As I have touched on in prior updates, there are some other very important larger-picture issues on the horizon in the overall US and global financial landscapes that we continue to pay close attention to. One is this peaking US and global long-term debt cycle and how we get out of it, and another is a likely coming reset of the global economic currency system.

The way the US and most other major countries deal with this peaking long-term debt cycle, and the ramifications of the dollar based global reserve system being replaced (most likely with a new digital blockchain-based currency tied to a basket of global currencies and gold), will have major implications for how we position our portfolios to maintain and grow our wealth going forward.

Despite our continued preference for stocks over bonds and cash, delineating between savings and investments and maintaining a comfortable cushion remains as important as ever today. While we believe the conditions discussed above make the stock markets more crash resistant today, markets are never crash proof, and there will always be periodic bear markets. Having enough cash buffer on the sidelines for upcoming spending needs, emergencies, and to ride out unforeseen market declines remains essential. Not to mention to make sure you sleep well at night and are not tempted to sell at a bad time.
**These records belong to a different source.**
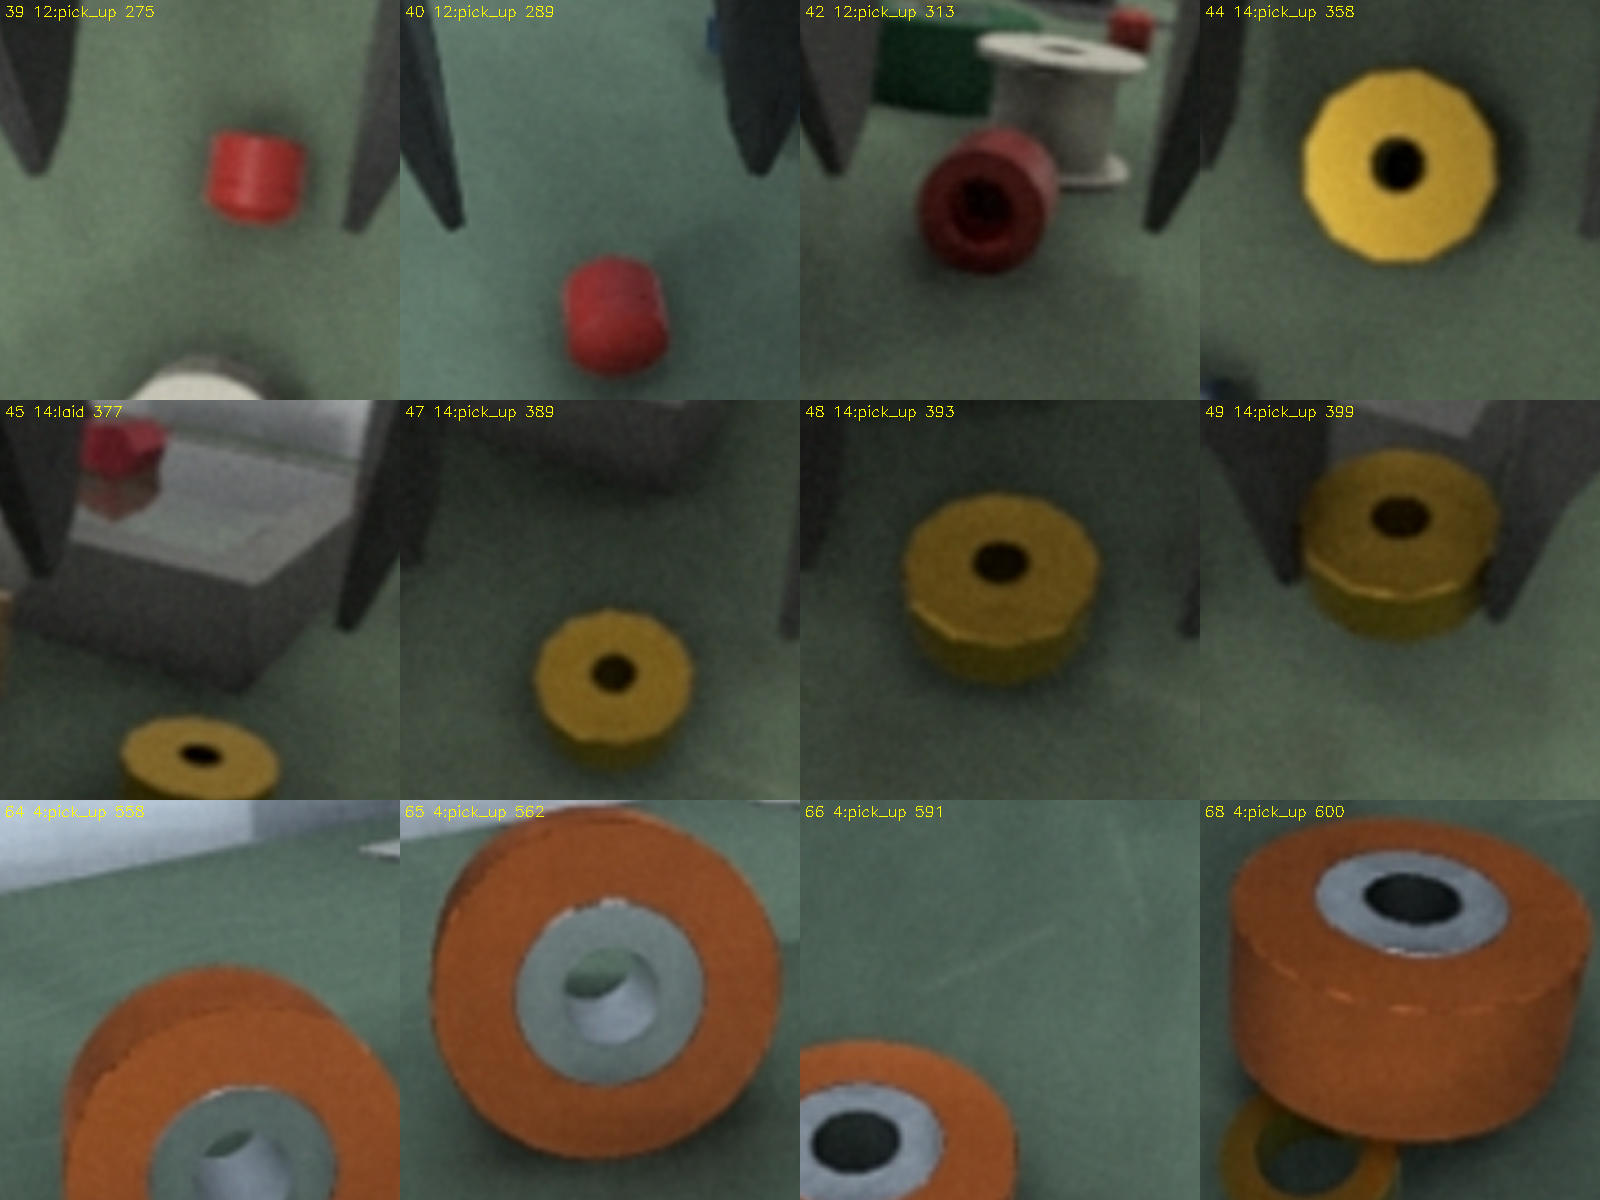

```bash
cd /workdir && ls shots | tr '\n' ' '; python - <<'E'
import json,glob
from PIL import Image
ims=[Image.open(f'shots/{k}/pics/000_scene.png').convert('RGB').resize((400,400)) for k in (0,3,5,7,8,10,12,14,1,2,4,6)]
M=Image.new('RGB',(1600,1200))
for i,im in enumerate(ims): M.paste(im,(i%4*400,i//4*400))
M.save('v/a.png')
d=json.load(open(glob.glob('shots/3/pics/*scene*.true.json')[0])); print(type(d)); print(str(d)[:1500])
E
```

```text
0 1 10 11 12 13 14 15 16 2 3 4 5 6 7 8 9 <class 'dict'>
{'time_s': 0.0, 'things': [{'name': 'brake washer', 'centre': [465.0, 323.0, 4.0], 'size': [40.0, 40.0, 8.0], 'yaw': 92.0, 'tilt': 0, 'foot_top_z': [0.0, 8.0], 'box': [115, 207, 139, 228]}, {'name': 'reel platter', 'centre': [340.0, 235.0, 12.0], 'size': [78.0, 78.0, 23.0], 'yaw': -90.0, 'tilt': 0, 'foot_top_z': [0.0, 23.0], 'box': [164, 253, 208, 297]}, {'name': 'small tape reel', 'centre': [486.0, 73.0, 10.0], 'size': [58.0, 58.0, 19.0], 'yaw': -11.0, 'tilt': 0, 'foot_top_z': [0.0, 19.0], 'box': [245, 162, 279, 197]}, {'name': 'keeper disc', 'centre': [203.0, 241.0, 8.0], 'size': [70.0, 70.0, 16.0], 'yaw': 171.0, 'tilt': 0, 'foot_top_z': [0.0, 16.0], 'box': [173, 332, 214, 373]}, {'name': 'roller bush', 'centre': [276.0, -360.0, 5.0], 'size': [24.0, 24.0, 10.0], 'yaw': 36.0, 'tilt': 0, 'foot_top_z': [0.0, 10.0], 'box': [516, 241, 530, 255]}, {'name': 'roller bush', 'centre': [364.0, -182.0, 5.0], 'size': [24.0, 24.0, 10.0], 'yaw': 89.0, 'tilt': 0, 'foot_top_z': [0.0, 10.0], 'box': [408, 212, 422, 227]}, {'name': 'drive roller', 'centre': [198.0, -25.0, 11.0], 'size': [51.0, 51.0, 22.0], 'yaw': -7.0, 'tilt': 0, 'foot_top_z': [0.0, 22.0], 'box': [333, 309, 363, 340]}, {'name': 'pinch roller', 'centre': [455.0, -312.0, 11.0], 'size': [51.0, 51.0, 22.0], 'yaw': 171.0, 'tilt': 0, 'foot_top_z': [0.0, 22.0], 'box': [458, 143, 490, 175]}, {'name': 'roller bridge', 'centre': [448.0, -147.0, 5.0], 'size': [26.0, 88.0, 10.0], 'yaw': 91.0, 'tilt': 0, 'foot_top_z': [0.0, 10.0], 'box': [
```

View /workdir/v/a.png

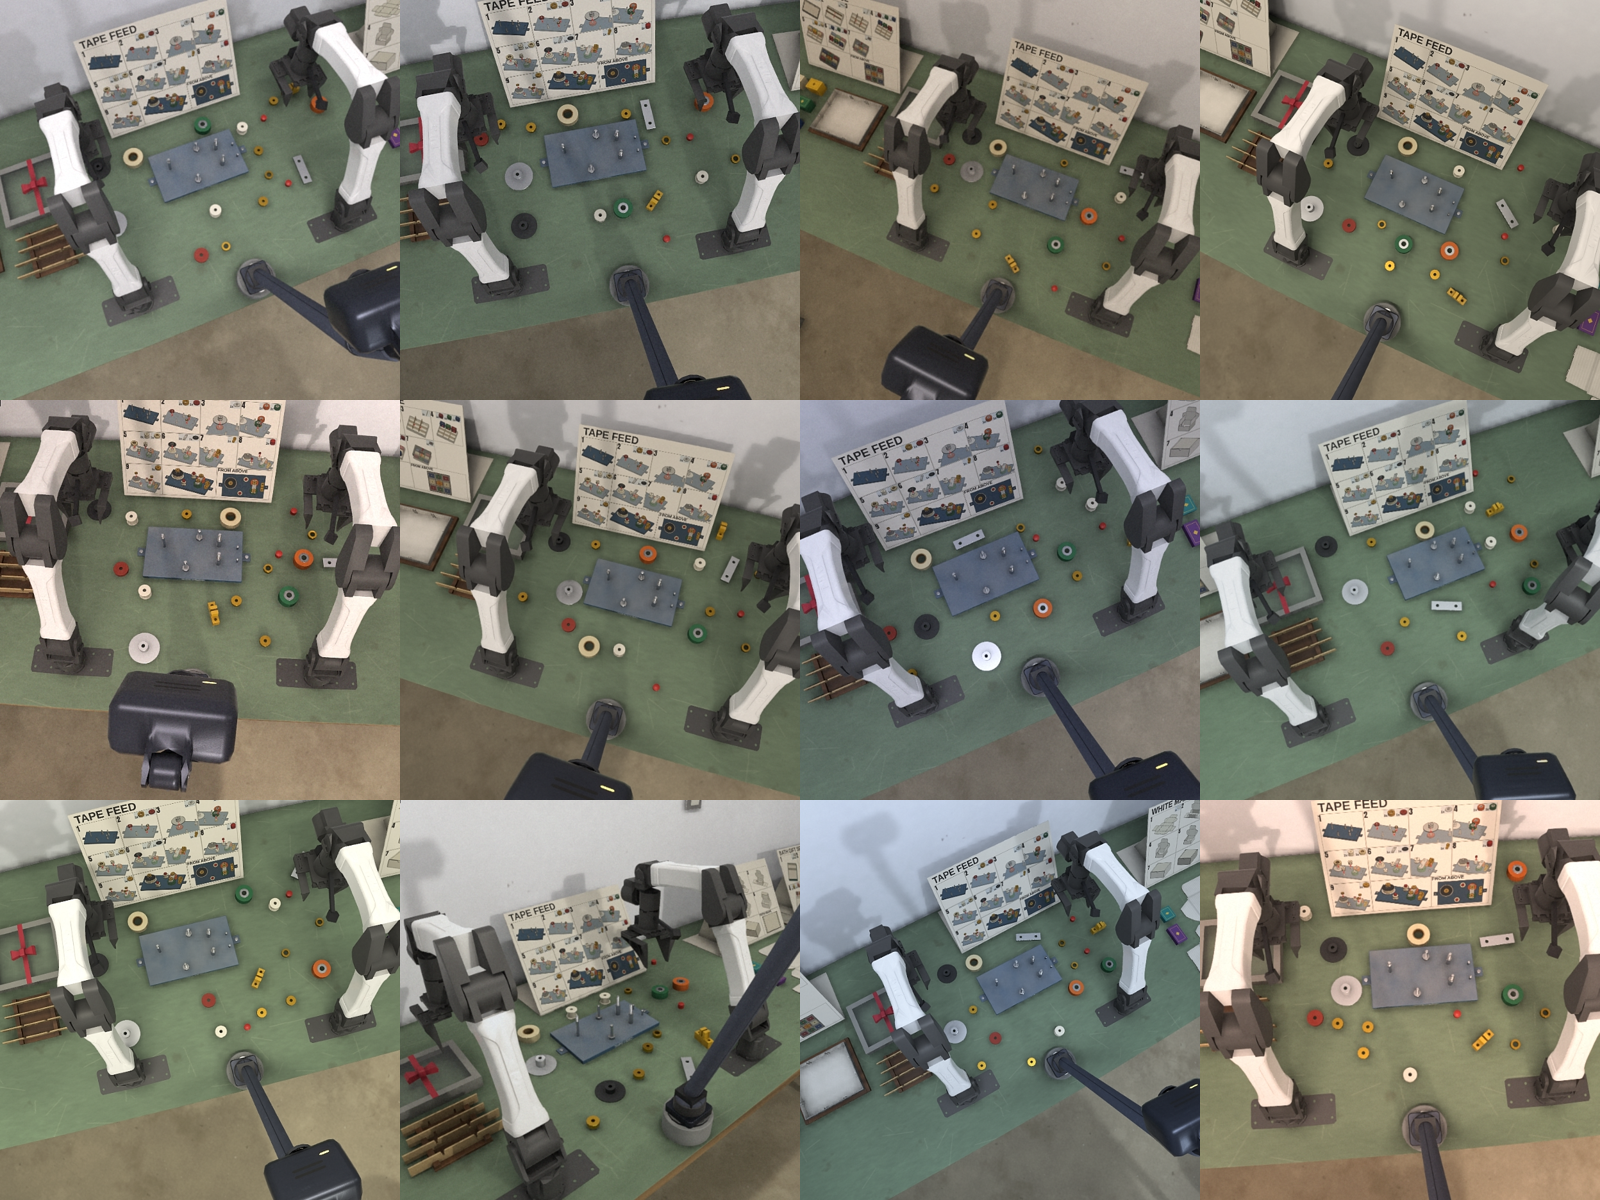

This election can’t be over soon enough as far as I’m concerned. In these emotional and anxiety-provoking times, I am lucky enough to get to witness firsthand every day what wonderful and kind people our clients are, and how similar their values are, despite a roughly 50/50 mix of political party preference at any given time. That’s what renews my spirit and my optimistic outlook each day, despite what I see and read constantly in the media and on social media. I’m sure most of you have similar experiences with extended family, neighbors, work associates, etc.. We all have to make a difficult choice by weighing the good and bad of each side, and most of our differences come down to small discrepancies in how we assign that weighting. While it often feels like there are two kinds of Americans from different planets with completely different brains, I have to remind myself that it is politicians seeking power and media seeking profits that exaggerate, sensationalize and provoke us every day, too often stoking our anger and fear.

All of us at 180 are first and foremost unapologetic truth seekers. That’s what we do best. And politicians and the media are often our nemesis as we work hard every day to figure out the investment landscape and how best to position for the most favorable risk-adjusted outcomes, within each of your unique situations. Only by uncovering and laying out the facts and truths as best as we can determine them, can we help you make your best decisions.